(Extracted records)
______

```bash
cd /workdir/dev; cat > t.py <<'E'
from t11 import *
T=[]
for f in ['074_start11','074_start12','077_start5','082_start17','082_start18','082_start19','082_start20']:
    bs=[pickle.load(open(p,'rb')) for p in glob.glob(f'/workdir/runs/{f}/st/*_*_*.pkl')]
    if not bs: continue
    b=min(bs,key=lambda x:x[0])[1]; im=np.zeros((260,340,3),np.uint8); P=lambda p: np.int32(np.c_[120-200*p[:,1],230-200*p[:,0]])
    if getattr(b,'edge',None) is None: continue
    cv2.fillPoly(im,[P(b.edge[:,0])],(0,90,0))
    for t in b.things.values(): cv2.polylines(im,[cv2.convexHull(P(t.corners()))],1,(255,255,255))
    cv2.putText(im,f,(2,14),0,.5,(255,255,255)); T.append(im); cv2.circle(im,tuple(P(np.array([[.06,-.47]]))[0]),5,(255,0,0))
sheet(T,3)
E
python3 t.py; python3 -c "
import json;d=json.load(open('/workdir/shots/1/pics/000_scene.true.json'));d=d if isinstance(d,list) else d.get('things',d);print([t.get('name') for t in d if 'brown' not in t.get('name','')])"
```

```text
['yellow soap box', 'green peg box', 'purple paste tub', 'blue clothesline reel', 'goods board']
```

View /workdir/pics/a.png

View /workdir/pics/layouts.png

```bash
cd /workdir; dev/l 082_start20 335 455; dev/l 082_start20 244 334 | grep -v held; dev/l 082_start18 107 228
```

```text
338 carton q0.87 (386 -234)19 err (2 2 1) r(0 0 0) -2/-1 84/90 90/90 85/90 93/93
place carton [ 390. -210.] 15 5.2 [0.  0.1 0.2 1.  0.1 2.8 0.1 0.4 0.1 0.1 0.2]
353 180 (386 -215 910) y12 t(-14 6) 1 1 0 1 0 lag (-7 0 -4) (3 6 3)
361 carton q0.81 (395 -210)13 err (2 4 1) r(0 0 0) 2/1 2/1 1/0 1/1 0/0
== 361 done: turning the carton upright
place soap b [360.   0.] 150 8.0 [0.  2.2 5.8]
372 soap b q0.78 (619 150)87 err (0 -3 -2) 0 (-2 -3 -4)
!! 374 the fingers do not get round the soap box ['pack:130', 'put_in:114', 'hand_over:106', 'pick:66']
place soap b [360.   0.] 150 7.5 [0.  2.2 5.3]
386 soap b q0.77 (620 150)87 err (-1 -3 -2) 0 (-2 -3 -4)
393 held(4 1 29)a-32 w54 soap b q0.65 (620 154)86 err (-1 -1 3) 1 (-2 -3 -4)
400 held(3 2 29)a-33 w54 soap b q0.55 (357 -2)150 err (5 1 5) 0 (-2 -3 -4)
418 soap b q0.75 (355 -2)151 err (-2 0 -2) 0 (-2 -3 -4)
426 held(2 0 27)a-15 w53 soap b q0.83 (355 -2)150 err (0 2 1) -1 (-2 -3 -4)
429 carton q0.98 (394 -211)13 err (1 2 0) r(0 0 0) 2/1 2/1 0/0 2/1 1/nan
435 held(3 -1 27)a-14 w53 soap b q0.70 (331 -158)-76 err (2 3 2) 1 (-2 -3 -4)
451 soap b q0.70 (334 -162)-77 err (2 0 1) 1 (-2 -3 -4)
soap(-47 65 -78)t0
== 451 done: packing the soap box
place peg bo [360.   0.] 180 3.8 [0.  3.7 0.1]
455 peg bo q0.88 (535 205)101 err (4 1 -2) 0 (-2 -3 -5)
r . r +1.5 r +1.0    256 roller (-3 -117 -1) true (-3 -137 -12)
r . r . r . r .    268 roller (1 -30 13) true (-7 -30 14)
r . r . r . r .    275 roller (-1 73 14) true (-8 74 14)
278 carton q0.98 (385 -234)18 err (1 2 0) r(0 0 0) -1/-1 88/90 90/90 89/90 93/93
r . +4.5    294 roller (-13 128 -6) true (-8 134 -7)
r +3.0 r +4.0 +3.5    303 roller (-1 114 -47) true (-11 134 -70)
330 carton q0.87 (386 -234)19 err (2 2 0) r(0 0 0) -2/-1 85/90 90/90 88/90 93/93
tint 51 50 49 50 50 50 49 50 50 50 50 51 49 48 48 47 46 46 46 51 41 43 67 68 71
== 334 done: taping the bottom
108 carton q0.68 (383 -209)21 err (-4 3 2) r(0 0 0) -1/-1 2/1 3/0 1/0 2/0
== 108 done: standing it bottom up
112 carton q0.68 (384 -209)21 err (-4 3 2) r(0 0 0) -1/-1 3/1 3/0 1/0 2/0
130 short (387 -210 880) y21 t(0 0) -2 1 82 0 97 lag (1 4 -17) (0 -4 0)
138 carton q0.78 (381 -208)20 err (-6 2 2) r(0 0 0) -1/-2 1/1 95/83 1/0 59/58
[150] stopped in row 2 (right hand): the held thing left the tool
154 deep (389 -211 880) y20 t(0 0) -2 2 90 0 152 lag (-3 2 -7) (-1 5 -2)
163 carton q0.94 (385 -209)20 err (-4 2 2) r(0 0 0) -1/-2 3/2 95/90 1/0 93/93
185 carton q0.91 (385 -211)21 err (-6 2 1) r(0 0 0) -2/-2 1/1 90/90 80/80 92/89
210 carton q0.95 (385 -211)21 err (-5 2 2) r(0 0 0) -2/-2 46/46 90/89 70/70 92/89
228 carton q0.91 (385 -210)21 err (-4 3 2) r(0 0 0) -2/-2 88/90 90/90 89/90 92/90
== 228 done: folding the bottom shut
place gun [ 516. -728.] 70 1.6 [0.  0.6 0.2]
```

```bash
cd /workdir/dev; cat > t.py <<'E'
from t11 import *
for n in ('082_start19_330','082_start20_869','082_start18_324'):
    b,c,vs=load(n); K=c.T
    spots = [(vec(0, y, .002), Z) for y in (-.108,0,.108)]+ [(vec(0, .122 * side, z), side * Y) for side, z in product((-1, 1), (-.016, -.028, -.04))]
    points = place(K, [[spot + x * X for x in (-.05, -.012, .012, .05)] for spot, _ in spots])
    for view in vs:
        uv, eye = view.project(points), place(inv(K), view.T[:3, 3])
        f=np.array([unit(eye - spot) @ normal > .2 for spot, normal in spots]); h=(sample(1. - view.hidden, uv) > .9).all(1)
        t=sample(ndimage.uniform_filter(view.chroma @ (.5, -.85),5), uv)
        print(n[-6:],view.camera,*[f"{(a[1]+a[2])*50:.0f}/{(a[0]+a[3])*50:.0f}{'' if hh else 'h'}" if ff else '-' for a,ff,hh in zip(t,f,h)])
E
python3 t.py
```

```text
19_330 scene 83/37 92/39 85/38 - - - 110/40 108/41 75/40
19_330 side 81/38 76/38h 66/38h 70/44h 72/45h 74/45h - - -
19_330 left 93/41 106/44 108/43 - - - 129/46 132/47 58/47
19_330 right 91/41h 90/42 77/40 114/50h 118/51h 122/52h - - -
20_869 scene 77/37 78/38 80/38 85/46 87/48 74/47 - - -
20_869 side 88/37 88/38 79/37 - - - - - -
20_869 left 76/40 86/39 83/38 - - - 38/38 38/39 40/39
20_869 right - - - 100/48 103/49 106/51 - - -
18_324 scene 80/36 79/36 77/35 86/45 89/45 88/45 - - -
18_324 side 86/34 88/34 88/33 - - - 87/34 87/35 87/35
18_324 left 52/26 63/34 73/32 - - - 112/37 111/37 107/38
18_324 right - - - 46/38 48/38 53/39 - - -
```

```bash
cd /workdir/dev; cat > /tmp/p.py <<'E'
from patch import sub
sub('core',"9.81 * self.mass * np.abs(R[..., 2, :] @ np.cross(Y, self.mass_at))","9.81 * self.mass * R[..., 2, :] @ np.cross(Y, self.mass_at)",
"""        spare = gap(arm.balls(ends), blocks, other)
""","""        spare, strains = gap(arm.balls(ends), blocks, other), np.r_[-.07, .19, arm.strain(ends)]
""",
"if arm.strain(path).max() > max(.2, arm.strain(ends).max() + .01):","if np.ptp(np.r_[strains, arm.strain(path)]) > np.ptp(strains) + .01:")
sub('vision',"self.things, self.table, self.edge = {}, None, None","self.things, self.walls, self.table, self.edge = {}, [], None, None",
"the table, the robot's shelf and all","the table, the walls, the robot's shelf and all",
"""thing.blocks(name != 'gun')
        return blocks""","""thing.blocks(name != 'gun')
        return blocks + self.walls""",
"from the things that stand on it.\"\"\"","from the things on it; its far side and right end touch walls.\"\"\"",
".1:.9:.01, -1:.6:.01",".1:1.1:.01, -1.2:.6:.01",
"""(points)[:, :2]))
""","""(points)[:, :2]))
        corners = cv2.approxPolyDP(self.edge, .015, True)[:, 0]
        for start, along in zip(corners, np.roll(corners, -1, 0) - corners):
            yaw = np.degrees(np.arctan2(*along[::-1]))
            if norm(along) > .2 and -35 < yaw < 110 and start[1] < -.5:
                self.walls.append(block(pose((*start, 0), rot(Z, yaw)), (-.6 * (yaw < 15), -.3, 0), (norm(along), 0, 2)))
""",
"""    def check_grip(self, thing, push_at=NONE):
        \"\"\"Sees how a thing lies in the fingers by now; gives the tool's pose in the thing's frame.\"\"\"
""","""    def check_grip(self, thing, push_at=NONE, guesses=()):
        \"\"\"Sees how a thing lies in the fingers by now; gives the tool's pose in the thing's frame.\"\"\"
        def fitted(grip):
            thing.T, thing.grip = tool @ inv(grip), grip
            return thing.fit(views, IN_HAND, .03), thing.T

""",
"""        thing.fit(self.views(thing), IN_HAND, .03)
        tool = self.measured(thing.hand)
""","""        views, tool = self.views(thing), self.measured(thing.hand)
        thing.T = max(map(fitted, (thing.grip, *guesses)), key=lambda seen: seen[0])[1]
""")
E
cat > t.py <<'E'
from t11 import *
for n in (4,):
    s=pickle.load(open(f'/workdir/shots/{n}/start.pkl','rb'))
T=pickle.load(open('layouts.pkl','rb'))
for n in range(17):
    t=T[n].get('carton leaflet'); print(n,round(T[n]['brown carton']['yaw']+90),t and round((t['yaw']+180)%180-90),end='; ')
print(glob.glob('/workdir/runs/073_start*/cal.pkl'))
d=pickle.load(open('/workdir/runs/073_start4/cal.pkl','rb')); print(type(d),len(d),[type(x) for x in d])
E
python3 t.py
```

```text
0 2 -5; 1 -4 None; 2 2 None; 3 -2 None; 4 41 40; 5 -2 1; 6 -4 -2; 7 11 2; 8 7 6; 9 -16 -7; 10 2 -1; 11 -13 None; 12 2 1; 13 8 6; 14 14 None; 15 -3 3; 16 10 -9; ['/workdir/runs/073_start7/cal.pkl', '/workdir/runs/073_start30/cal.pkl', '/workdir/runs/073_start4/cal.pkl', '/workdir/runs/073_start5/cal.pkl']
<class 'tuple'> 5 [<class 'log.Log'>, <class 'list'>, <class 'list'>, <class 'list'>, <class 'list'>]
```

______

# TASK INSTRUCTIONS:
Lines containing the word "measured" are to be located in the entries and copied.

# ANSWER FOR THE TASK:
        tool = self.measured(thing.hand)
""","""        views, tool = self.views(thing), self.measured(thing.hand)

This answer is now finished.